Fast charging of lithium-ion batteries presents significant technical challenges, particularly regarding safety and degradation. The high current densities required for rapid energy transfer can lead to undesirable side reactions, including lithium plating, thermal runaway, and accelerated aging. To mitigate these risks, advanced in-situ detection methods and battery management algorithms have been developed to monitor cell behavior in real time and adjust charging protocols accordingly.

**In-Situ Detection Methods for Fast-Charging Risks**

Three primary techniques are employed for real-time monitoring of fast-charging risks: impedance spectroscopy, pressure sensors, and ultrasonic imaging.

Impedance spectroscopy measures the frequency-dependent resistance of a battery cell, providing insights into internal electrochemical processes. During fast charging, changes in impedance can indicate lithium plating, electrolyte decomposition, or electrode degradation. By applying small alternating current signals at varying frequencies, the technique distinguishes between ohmic resistance, charge transfer resistance, and diffusion-related impedance. Anomalous shifts in these parameters trigger protective measures, such as reducing charging current or initiating a rest phase.

Pressure sensors embedded within battery packs detect mechanical changes caused by gas evolution or lithium deposition. Lithium plating increases internal pressure due to the expansion of plated metal and gas generation from side reactions. High-precision strain gauges or piezoelectric sensors monitor these variations, enabling early intervention before irreversible damage occurs. Some systems correlate pressure data with temperature and voltage to improve detection accuracy.

Ultrasonic imaging provides non-invasive visualization of internal battery structures. High-frequency sound waves propagate through the cell, reflecting off interfaces between materials. Changes in wave velocity or amplitude reveal lithium plating, electrode cracking, or electrolyte dry-out. Recent advancements allow integration of ultrasonic transducers into battery modules, facilitating continuous monitoring without disassembly. This method is particularly effective in identifying localized plating that may not significantly alter overall impedance.

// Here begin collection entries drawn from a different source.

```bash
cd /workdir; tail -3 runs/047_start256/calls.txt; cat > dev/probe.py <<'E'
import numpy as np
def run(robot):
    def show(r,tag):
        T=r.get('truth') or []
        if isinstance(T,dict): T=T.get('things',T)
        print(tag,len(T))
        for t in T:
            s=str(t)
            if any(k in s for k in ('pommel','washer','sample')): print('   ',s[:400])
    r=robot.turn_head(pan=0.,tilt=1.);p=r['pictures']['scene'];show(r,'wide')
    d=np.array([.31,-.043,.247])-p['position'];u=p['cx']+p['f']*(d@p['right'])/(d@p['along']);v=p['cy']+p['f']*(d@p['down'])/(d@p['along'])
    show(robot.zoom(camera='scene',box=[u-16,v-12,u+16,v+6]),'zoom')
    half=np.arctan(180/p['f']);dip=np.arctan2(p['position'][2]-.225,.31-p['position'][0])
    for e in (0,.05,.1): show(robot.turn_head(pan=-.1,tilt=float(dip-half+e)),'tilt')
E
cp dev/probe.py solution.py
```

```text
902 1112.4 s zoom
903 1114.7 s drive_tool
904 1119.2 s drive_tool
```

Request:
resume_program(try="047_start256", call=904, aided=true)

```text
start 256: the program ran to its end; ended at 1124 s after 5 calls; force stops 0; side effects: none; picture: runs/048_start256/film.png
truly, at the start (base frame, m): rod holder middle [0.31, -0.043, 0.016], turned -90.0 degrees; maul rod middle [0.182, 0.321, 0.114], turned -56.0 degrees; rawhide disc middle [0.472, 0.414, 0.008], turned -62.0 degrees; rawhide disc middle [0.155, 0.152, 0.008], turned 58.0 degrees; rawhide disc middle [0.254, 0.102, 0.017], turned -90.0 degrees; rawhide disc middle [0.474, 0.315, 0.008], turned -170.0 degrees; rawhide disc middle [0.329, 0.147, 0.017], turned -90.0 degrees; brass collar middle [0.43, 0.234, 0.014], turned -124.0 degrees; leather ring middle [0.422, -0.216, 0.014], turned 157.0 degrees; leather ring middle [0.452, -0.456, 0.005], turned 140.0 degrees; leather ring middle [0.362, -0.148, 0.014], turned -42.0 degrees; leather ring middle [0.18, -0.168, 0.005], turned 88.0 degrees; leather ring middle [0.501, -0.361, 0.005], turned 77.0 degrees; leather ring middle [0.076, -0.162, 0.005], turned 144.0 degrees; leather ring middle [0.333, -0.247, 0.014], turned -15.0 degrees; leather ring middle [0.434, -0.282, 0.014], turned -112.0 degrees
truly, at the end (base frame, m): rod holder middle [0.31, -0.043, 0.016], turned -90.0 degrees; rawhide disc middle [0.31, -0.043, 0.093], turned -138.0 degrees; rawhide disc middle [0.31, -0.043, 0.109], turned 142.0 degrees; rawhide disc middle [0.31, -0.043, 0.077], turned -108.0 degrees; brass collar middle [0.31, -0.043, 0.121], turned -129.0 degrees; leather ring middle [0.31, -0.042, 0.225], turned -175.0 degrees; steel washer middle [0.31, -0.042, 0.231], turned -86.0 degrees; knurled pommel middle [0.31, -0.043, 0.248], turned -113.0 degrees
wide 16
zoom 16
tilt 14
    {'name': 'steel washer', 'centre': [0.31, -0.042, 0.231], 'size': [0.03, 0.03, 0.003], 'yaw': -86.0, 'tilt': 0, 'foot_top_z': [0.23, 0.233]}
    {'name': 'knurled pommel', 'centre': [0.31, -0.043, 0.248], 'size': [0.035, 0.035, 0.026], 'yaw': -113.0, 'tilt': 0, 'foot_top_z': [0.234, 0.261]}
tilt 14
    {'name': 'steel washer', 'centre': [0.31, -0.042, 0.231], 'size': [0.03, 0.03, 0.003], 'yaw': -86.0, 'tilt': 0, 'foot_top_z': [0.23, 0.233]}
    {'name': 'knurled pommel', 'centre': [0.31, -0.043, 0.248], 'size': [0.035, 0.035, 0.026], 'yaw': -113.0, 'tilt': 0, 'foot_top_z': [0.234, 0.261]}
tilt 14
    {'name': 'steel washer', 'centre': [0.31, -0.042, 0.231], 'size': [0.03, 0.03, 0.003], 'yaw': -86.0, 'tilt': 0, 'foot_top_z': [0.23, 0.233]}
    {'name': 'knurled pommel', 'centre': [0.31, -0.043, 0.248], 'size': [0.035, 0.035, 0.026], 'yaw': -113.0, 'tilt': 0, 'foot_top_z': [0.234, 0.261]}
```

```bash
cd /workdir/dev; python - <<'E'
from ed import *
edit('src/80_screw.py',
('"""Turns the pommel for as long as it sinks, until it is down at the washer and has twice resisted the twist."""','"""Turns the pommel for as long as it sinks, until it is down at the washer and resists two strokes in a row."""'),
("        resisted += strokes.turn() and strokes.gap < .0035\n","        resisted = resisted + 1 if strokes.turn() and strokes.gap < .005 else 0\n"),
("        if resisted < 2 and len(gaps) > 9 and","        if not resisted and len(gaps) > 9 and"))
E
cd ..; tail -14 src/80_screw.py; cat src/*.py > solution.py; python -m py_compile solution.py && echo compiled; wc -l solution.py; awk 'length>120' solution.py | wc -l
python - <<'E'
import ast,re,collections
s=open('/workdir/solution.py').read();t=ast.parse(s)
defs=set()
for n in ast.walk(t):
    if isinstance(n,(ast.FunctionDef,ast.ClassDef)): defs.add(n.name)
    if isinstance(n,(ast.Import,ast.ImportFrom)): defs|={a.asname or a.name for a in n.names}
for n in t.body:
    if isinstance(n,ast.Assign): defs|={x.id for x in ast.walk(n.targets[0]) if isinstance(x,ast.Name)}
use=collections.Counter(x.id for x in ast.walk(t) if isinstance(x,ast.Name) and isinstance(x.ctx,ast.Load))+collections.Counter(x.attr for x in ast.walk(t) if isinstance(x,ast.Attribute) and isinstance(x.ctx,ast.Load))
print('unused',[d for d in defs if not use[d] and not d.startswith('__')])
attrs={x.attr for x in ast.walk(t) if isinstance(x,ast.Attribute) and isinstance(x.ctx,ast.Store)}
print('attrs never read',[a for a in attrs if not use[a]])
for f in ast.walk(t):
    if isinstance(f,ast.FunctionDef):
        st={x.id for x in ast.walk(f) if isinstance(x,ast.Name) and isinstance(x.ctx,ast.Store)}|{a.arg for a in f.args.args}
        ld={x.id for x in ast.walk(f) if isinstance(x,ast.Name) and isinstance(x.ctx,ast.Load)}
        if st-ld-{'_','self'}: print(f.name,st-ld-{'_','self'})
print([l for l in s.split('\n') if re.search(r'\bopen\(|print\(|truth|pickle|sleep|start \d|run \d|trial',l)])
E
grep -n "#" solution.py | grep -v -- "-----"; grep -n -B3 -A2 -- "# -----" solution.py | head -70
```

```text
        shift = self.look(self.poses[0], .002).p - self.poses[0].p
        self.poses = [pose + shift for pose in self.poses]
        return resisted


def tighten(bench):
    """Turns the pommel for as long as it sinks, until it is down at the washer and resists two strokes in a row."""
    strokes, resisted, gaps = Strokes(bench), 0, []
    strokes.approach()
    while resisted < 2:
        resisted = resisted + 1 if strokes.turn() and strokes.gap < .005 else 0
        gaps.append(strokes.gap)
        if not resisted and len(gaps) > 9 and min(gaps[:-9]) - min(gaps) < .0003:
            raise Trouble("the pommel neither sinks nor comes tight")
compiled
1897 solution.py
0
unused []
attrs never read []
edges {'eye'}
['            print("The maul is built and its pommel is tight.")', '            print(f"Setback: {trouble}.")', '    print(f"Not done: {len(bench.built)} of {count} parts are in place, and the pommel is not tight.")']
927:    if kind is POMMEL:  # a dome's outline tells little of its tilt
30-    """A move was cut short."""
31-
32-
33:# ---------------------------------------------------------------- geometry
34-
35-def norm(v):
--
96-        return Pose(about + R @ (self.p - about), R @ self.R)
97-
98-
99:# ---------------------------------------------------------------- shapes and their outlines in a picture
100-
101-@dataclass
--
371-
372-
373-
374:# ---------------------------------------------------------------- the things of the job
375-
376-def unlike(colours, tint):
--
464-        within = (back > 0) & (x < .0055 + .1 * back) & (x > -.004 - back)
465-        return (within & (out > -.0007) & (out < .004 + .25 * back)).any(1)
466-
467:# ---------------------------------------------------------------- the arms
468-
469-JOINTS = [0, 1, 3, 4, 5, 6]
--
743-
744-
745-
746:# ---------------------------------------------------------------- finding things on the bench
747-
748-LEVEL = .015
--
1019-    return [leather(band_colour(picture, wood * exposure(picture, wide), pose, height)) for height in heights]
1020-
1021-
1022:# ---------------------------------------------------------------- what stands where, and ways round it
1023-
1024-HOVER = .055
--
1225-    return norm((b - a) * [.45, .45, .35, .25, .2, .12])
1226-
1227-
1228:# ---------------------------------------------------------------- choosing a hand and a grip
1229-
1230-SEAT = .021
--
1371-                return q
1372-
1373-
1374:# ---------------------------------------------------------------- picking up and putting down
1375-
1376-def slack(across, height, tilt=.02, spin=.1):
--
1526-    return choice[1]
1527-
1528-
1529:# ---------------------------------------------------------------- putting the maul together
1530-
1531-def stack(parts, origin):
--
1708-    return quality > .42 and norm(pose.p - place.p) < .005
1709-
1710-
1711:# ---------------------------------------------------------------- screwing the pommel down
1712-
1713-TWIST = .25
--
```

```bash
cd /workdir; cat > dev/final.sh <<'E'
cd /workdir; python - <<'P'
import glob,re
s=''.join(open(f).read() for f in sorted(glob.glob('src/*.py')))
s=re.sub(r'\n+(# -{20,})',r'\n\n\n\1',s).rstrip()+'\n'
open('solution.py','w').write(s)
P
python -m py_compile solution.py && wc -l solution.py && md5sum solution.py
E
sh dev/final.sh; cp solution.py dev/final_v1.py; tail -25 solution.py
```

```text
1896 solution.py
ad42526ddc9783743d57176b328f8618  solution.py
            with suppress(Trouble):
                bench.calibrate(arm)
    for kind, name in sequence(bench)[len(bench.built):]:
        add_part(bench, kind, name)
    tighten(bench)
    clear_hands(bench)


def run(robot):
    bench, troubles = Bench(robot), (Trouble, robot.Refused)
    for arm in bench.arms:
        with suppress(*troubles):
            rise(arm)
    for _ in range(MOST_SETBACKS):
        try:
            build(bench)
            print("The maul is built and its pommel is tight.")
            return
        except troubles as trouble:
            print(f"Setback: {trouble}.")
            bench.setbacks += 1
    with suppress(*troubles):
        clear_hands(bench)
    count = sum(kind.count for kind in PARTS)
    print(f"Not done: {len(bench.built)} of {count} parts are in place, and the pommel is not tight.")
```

**BMS Algorithms for Lithium Plating Detection**

Battery management systems (BMS) employ voltage relaxation analysis to detect lithium plating, a major risk during fast charging. When charging stops, plated lithium reacts with the electrolyte, causing a distinct voltage relaxation profile. The BMS monitors the transient voltage response, comparing it to known patterns of healthy and degraded cells. Key indicators include:

- A slower voltage decay rate compared to normal cells.
- A secondary voltage plateau during relaxation.
- Deviations from expected open-circuit voltage recovery curves.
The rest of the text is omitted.